Watching and listening to Patrick Warburton snap off deadpan one-liners can be a saving grace of any not-so-great sitcom.

It also helps to have talented Carrie Preston in the house as Warburton’s newest TV wife. Together they put a fair amount of zing into NBC’s New York City-set Crowded, which otherwise has a thoroughly shopworn premise and an increasingly outdated laugh track.

It premieres at 10 p.m. ET Tuesday with back-to-back episodes before moving to its regular Sunday, 9:30 p.m. ET slot.

Mike and Martina Moore (Warburton, Preston) are first seen sequentially sending their two daughters off to college. “Men are like basketball players,” she warns the first. “They dribble before they shoot.”

Thud, that’s not a promising start. But the parents’ newfound and much-enjoyed freedom is jolted “Four Years Later” when both intellectual Shea (Miranda Cosgrove) and comparatively dim Stella (Mia Serafino) plead poverty and announce they’re moving back in. This for some reason also waylays the plans of Mike’s prototypically conservative/cantankerous dad and his second wife to relocate to Florida. So like Marie and Frank Barone in Everybody Loves Raymond, Bob and Alice Moore (Stacy Keach, Carlease Burke) continue to live in very close proximity, the better for them to barge in. Yeah, it’s all kind of ... crowded.

Warburton (left, with Preston), who also can be seen swaggering through those oft-aired National Car Rental commercials, has a knack for summing up situations with a modicum of words. “Don’t you get it? The fun is over,” he tells Martina in Tuesday’s first of two “sneak preview” episodes. Much of what Warburton says isn’t particularly funny on paper. But in the context of situations, it regularly rings the bell. You wait for him to close the sale with a hangdog lament.
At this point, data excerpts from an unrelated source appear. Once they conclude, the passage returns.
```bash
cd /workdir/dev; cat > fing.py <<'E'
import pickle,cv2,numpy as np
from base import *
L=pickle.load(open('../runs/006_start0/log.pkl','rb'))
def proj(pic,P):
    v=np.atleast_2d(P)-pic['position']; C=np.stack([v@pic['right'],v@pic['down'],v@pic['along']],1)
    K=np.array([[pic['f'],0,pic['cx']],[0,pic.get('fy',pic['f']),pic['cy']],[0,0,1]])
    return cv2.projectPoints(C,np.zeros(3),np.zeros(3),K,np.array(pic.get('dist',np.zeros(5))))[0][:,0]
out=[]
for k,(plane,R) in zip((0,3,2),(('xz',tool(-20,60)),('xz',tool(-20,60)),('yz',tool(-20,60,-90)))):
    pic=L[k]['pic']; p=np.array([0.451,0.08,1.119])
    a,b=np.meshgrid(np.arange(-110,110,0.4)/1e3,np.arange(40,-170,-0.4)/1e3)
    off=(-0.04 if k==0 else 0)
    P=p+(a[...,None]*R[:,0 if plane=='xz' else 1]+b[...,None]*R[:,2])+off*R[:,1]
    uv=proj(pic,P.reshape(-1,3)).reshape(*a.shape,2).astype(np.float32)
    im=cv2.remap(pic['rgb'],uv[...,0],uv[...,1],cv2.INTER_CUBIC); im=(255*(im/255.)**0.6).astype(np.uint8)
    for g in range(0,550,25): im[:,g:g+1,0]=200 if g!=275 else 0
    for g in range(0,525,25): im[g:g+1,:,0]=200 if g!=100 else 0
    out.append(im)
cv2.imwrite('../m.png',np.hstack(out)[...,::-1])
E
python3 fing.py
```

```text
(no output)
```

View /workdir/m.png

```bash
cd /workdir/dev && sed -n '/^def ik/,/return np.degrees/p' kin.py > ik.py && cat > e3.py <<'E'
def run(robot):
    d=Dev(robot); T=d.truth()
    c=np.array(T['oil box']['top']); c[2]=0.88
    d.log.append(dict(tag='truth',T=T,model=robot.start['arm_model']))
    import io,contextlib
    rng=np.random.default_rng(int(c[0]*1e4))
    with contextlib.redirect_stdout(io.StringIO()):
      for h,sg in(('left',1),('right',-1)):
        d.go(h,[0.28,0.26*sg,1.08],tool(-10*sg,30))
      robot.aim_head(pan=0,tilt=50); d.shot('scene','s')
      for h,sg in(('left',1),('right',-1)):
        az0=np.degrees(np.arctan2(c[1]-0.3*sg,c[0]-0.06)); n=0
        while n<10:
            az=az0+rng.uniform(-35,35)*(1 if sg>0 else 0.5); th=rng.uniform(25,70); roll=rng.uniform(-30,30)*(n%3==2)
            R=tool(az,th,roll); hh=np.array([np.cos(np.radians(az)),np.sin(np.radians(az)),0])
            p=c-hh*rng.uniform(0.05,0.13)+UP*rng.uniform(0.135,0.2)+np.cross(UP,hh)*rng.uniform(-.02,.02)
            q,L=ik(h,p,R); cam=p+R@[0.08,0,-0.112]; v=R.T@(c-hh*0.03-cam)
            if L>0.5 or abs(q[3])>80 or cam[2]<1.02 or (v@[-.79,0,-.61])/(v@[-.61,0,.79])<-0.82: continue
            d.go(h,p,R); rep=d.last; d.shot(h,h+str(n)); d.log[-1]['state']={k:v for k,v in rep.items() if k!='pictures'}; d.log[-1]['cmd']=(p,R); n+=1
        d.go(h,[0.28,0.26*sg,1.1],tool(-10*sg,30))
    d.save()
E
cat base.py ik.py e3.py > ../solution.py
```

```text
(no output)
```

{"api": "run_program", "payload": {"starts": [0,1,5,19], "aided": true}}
A third episode sent for review -- although it’s not scheduled to air in that order -- has the added bonus of Betty White and Jane Leeves as guest stars. At age 94, White can still summon a funny riff or two, this time as a lousy mom to Leeves’ character but as a comforting, surrogate one to Mike, who has a cold.

Beyond Warburton and future guest stars, Crowded is well cast and easy enough to imbibe. Giving Keach’s character a saucy African-American wife satisfies any demands for diversity. And making Stella bisexual covers another base. But despite all the polarization infecting the ongoing presidential campaign, we’re not in the era of All in the Family anymore. So neither Stella’s sexuality nor Bob’s interracial marriage is a hot-button issue in Crowded. The show simply goes with those flows while also showing Mike and Martina smoking pot.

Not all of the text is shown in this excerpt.